Be aware that the next wave of growth will certainly come from unexpected sources. With the recent rapid shifts in customer behaviour – and a future that will certainly bring more such shifts – adaptive organisational ‘muscles’ are needed, to quickly understand and respond to any new reality. Becoming more adaptable means moving away from one-off, cost-cutting projects and toward strategic, strengthening, holistic transformation. The aim is to become resilient enough to not just recover from COVID-19’s shocks, but endure through any shocks the future will hold.

In Deloitte’s view, the organisation most likely to thrive is an adaptable digital-first enterprise: purpose driven and human centred. Its leaders look beyond the company’s borders into the ecosystems it operates in, to better connect with customers and talent. It endeavours to break out of historical silos, building the capabilities to rapidly sense, shape and adapt to changing customer behaviours faster than the competition.

Attaining this kind of status means taking a hard look at each organisation’s individual capabilities. The following will be especially important.

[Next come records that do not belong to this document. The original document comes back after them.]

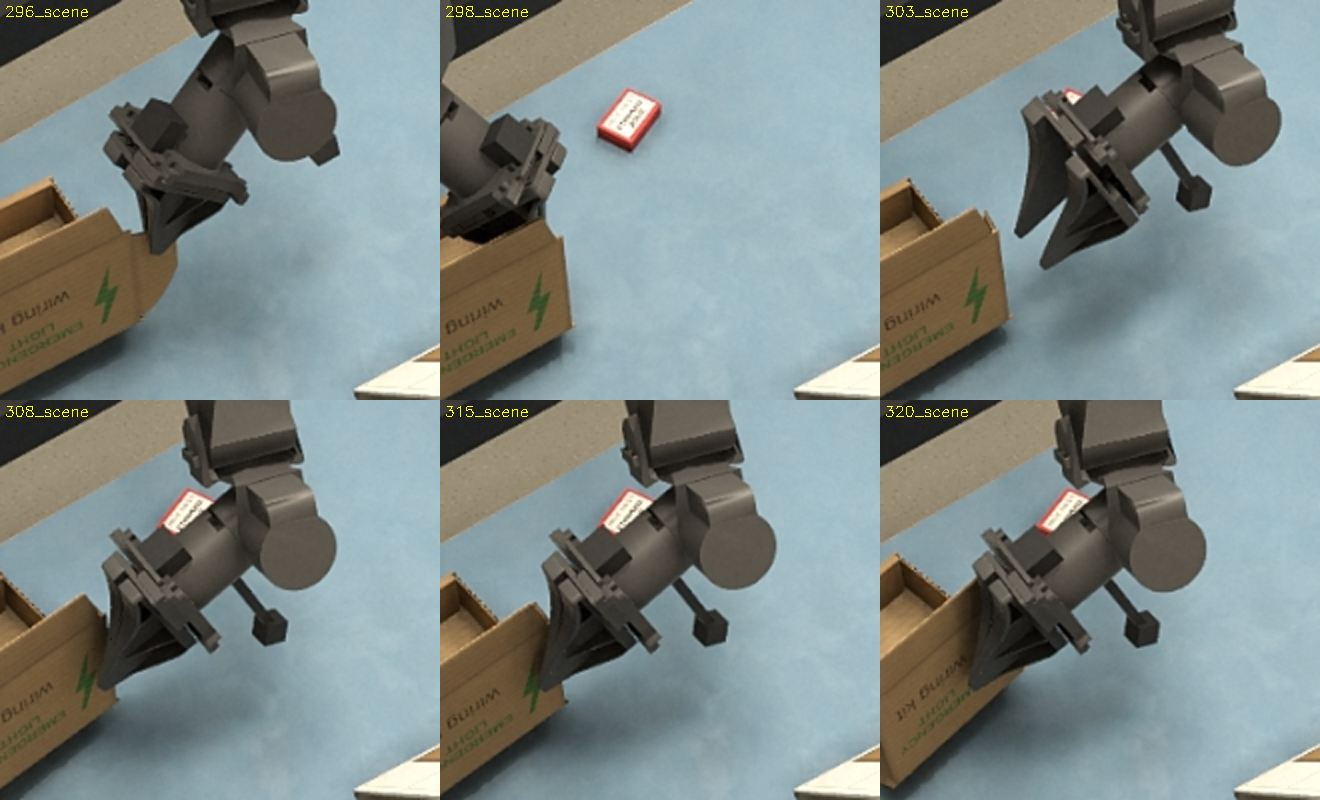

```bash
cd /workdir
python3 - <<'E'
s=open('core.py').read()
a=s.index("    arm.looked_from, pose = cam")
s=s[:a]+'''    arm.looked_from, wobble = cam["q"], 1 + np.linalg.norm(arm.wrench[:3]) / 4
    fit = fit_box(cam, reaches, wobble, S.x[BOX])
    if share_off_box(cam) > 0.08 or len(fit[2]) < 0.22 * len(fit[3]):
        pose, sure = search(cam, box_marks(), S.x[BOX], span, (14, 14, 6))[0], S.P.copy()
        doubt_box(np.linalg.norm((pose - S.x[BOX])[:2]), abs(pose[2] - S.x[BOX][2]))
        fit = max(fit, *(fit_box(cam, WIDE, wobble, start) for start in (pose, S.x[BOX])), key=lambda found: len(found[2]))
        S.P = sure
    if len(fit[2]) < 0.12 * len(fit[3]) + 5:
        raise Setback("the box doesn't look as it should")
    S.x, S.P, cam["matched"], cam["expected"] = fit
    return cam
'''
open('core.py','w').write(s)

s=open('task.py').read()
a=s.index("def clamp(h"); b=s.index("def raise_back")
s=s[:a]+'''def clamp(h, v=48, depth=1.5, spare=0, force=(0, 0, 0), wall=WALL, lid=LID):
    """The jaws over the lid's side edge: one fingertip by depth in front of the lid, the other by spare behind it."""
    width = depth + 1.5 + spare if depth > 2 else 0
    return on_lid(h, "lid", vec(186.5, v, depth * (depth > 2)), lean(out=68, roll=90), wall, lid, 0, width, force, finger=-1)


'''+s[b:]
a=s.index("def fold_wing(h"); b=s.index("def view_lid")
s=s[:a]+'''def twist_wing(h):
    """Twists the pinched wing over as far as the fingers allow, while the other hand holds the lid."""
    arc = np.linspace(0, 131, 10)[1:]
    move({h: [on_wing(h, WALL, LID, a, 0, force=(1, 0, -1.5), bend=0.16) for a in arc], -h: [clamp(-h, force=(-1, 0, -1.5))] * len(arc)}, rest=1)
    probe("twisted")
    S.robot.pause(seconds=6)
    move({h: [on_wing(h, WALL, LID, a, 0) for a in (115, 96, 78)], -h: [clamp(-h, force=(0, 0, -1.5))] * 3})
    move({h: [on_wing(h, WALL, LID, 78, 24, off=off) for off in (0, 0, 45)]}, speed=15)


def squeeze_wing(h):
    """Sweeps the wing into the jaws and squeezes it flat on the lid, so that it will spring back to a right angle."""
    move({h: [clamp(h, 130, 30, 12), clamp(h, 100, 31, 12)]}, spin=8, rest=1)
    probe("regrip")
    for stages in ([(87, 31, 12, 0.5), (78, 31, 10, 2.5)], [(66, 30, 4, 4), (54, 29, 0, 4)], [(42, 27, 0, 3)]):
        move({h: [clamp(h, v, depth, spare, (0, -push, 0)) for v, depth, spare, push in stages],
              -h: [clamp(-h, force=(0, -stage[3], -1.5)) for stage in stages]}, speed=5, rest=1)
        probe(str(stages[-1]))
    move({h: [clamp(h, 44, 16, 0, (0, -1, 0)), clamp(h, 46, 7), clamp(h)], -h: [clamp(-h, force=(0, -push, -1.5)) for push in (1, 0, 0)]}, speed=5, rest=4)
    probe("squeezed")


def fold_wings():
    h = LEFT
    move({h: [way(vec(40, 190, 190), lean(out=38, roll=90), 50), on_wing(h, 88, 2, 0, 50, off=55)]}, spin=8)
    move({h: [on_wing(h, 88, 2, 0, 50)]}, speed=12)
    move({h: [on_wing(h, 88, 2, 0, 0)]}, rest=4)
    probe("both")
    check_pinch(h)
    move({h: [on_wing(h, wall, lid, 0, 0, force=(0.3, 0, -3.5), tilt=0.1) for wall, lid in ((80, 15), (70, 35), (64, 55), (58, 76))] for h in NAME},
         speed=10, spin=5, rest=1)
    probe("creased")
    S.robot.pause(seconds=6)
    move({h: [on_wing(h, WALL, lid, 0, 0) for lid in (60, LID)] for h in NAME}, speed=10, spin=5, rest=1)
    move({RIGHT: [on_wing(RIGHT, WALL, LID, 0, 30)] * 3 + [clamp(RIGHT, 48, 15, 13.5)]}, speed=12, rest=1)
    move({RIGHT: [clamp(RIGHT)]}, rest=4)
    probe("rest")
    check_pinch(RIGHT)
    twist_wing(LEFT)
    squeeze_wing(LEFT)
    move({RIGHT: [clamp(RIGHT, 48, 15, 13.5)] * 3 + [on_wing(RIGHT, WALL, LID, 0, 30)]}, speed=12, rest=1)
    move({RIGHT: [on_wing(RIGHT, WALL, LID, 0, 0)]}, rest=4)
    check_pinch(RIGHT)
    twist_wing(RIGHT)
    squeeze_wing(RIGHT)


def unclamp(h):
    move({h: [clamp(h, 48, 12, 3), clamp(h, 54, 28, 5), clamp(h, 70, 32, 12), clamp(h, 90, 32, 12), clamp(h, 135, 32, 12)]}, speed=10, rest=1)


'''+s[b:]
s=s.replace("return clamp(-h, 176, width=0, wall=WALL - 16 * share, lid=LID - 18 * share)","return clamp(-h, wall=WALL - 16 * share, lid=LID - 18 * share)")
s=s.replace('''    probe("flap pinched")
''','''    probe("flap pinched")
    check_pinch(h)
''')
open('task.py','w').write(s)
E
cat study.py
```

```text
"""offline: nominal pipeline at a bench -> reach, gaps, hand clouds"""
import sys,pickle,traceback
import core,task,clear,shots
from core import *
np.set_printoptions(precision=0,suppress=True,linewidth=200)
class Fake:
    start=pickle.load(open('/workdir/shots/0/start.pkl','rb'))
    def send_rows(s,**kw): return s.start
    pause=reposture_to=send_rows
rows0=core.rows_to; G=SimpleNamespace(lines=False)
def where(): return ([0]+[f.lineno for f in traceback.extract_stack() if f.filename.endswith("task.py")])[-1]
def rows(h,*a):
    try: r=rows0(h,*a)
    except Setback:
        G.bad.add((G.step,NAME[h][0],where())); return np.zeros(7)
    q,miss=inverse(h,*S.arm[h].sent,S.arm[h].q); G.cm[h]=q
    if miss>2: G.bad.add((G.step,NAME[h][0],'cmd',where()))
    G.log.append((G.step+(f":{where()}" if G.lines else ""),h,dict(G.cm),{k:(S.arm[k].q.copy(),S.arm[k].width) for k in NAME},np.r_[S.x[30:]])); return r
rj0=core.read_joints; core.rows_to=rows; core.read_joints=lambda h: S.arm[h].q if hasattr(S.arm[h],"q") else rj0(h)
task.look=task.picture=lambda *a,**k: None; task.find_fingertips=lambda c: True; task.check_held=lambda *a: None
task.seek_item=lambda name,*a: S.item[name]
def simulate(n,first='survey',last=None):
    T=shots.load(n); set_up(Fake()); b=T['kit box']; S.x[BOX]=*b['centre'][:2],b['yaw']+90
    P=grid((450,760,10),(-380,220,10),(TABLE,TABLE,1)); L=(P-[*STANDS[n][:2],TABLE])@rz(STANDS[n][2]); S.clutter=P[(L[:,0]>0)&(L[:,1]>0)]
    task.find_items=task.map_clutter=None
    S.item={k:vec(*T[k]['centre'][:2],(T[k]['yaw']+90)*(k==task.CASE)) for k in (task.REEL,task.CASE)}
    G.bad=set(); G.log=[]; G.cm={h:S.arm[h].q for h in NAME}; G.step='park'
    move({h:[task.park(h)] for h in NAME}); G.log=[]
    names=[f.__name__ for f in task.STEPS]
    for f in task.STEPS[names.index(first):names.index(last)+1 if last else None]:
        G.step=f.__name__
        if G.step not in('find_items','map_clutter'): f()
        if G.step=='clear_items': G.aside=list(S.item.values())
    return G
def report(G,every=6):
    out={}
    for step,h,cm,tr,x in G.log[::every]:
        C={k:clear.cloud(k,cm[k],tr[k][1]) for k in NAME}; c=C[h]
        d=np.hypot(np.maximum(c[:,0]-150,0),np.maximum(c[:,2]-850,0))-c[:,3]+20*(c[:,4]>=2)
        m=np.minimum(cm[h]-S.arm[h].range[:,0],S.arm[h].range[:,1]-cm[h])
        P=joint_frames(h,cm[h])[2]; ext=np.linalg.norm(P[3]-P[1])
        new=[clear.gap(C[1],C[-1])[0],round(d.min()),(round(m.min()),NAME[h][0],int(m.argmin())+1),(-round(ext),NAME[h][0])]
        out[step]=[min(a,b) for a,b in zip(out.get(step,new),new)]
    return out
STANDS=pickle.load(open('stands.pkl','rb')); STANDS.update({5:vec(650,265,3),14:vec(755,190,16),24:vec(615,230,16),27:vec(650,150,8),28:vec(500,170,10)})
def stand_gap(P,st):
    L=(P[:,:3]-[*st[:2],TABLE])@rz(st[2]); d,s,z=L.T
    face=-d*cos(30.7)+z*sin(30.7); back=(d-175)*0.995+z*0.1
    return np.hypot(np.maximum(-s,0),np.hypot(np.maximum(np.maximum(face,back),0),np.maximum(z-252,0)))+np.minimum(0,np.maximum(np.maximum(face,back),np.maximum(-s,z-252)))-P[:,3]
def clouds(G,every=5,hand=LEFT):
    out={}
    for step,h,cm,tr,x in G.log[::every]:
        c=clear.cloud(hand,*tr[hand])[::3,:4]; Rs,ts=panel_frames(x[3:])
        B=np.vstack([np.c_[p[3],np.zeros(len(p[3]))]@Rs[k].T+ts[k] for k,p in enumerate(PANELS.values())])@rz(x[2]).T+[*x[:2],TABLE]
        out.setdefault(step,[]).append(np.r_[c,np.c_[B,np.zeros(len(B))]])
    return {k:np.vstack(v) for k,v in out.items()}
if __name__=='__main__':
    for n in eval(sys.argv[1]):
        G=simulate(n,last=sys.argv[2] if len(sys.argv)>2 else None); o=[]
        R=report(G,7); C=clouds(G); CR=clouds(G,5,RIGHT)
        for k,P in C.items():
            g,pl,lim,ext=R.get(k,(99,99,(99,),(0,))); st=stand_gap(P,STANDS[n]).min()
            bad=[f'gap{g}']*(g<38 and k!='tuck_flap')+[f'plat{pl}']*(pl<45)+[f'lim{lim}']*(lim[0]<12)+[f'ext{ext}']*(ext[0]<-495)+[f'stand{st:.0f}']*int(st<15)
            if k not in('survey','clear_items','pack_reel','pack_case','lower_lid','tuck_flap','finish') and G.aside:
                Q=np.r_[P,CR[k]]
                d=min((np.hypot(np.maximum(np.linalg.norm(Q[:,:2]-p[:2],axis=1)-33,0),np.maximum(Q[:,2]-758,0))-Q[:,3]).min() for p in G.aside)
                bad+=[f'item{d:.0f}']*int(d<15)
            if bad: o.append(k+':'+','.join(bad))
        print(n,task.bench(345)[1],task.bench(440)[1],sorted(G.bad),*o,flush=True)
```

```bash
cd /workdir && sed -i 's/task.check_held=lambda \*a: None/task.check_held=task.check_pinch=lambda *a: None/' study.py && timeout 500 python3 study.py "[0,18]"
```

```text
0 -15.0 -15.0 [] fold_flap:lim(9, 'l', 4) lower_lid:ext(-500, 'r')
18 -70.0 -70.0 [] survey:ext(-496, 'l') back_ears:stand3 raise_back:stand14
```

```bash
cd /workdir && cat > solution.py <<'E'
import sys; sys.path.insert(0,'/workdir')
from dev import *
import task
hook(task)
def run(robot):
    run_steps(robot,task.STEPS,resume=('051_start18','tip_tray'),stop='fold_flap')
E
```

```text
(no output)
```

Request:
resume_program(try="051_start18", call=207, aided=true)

  • Insight – Scale research operations to develop an embedded, continuous research capability; this will require the injection of specific skills and attention into your operational teams.
  • Precision growth – Target the right drivers for growth to direct your organisation’s energy at opportunities that deliver real progress and attainable growth for your business.
  • Digital enterprise – Build a continuous capability for digital solutions to be default across the organisation, with agile teams that imagine, deliver and run customer-centric digital-first solutions. This will enable you to launch viable business offerings and services rapidly, successively and at scale.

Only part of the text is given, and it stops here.